O atraso contrariou resolução do setor
de seguros, que definiu em 30 dias o prazo máximo para tal
liquidação
A demora injustificada na liquidação
de sinistro fere o pacto de boa-fé e lealdade que deve existir
entre as companhias de seguros e os segurados, o que permite
reparação na esfera extrapatrimonial. Por isso, a 5ª Câmara Cível
do Tribunal de Justiça do Rio Grande do Sul reformou sentença que
negou dano moral pleiteado em decorrência do atraso de um ano no
pagamento de um seguro de vida.
O atraso também contrariou resolução
do setor de seguros, que definiu em 30 dias o prazo máximo para tal
liquidação. Com a decisão judicial, a viúva do empresário segurado
receberá R$ 10 mil.
No primeiro grau, a juíza Maria
Beatriz Londero Madeira, da 2ª Vara da Comarca de Venâncio Aires,
julgou improcedente o pedido da viúva, por não vislumbrar a prática
de nenhum ato ilícito por parte da seguradora. Afirmou que, em se
tratando de responsabilidade civil contratual, tal ocorreria se
houvesse descumprimento do contrato, como prevê o artigo 389 do
Código Civil.
Conforme a julgadora, a demora para o
pagamento tinha motivo certo: a seguradora precisava analisar a
questão sob o ponto de vista administrativo, pois havia dúvidas
sobre doença preexistente do segurado. Sem dirimir essa questão na
esfera administrativa, não seria possível fazer o pagamento
integral à viúva beneficiária. Assim, a seguradora agiu no
exercício regular de seu direito.
‘‘Ainda que tenha ocorrido a demora de
um ano (pedido de pagamento em 21.09.2005 e autorização de
pagamento em 22.08.2006), a verdade é que a questão que a
seguradora procurava dirimir, ainda que não se mostrasse adequada
aos olhos do beneficiário, fazia-se necessária de acordo com as
normas internas a que está submetida. Não se pode dizer que cometeu
ato ilícito. Reconhecer a prática de ilícito nessas circunstâncias
implicaria negar à seguradora o direito de discutir a ocorrência,
ou não, do risco assumido’’, justificou. Em face dessa decisão, a
seguradora apelou ao TJ-RS.
Resolução do CNSP
O relator da apelação, desembargador
Jorge Luiz Lopes do Canto, reformou a sentença por entender que o
‘‘retardo injustificado’’ no pagamento indenizatório dá lastro ao
pedido de reparação moral. Assim, em que pese a demandada ter
efetuado o pagamento do capital segurado, assumiu os riscos
decorrentes do atraso na liquidação do sinistro. Afinal, o artigo
50, parágrafo 1º, da Resolução 117/2004, do Conselho Nacional dos
Seguros Privados (CNSP) diz que a liquidação deve ser feita em 30
dias.
Para o desembargador, a contratação do
seguro se dá com base no princípio da boa-fé, sendo indispensável a
confiança mútua. Ou seja, ambas as partes devem ter segurança de
que haverá o cumprimento do pactuado. Assim, pontuou, a parte que
contrata um seguro nutre a justa expectativa de estar assegurada a
sua tranquilidade na hipótese de ocorrer o evento danoso, esperando
o rápido e justo ressarcimento da perda havida.

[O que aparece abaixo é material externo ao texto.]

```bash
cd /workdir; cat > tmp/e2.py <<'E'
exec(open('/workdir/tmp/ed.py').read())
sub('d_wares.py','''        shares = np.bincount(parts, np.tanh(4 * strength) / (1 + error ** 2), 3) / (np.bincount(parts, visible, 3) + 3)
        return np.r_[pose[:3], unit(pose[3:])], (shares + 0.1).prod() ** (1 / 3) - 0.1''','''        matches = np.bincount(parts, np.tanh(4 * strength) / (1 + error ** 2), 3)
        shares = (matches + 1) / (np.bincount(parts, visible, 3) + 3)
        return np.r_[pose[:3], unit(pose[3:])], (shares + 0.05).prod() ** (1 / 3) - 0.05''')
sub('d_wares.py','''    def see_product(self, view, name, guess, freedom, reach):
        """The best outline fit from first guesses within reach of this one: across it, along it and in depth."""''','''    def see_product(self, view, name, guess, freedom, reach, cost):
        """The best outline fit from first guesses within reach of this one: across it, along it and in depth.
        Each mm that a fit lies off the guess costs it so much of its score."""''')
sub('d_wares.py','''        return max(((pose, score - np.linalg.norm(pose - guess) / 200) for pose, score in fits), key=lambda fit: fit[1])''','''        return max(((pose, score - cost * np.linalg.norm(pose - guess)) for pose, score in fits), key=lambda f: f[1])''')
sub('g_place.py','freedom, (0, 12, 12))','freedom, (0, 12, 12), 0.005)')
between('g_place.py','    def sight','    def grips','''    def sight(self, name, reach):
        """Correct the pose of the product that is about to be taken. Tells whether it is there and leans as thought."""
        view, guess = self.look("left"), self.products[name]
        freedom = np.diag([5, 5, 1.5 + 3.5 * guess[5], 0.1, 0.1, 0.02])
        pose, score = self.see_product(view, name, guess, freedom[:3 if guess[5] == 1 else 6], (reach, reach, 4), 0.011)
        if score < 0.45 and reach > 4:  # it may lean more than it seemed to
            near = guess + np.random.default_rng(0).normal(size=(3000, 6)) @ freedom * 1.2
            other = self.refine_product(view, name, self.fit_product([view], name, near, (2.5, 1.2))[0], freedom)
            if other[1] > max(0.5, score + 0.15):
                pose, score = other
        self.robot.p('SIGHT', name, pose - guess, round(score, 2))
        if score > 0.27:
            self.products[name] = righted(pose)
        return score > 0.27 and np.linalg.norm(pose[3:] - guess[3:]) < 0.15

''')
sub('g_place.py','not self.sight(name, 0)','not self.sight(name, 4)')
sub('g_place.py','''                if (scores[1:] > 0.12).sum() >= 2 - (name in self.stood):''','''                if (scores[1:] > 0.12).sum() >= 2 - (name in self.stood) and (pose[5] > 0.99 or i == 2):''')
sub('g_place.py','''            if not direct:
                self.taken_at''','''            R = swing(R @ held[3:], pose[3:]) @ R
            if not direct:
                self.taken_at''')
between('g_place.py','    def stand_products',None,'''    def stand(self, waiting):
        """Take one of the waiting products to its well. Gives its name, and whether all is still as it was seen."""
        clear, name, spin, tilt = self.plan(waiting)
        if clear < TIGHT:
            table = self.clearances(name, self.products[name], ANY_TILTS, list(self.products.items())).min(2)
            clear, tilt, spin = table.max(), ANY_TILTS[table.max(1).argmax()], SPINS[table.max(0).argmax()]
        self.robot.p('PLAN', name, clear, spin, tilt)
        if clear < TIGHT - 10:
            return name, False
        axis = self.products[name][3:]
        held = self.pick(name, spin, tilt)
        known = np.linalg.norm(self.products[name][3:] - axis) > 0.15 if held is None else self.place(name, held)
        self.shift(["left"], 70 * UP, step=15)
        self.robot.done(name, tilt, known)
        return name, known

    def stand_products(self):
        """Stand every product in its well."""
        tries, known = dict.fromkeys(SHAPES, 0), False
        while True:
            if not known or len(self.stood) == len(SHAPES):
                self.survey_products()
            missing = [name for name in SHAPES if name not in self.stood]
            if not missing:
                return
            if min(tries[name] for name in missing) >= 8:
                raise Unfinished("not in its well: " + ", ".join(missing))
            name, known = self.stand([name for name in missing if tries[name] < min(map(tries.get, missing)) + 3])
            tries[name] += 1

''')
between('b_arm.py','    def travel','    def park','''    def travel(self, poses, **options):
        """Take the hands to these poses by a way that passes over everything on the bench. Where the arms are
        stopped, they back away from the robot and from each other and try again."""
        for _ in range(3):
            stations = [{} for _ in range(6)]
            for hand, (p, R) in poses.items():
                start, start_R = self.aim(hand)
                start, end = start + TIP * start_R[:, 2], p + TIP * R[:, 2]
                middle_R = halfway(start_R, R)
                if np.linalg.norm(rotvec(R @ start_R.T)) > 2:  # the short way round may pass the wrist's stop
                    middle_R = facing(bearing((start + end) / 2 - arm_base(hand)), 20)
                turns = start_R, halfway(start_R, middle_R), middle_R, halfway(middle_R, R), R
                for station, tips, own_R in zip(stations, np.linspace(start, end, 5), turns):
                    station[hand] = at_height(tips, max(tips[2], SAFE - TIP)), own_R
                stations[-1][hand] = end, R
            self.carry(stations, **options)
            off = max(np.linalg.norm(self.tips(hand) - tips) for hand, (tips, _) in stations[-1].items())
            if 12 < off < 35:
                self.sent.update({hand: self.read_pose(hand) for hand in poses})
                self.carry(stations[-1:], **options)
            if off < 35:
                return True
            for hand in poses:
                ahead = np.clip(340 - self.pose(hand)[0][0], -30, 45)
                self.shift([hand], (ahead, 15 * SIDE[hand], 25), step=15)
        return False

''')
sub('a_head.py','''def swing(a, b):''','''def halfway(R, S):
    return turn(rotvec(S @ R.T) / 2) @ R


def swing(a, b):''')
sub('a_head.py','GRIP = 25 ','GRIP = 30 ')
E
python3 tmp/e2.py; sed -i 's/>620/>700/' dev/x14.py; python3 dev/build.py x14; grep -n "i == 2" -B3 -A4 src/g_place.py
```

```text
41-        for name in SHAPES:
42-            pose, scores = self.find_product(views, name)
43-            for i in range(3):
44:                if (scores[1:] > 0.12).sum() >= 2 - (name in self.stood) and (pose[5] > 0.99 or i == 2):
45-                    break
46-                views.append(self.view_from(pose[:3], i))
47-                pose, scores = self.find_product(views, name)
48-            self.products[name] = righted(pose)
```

O magistrado destacou que a seguradora
tem obrigação de prestar toda a assistência para a cobertura do
risco contratado, pois já recebeu a contrapartida do cliente e tem
capacidade suficiente para arcar com as despesas garantidas de
acordo com os riscos previstos e capital formado. Com isso, não
pode, no momento de proceder à liquidação, criar dificuldades para
se locupletar com a demora no cumprimento do contrato.
‘‘Dessa forma, é fato notório o abalo
psicológico que sofre o usuário do seguro ante o descumprimento da
obrigação pela seguradora em tempo hábil, situação que afeta o
equilíbrio psicológico do indivíduo e caracteriza o dever de
indenizar, pois ultrapassado o mero dissabor no trato das relações
sociais, importando em desrespeito ao princípio da dignidade humana
e, como tal, atingindo os direitos à personalidade do qual integra
este’’, afirmou o relator, que arbitrou em R$ 10 mil o valor da
indenização. O acórdão foi lavrado na sessão de 29 de março.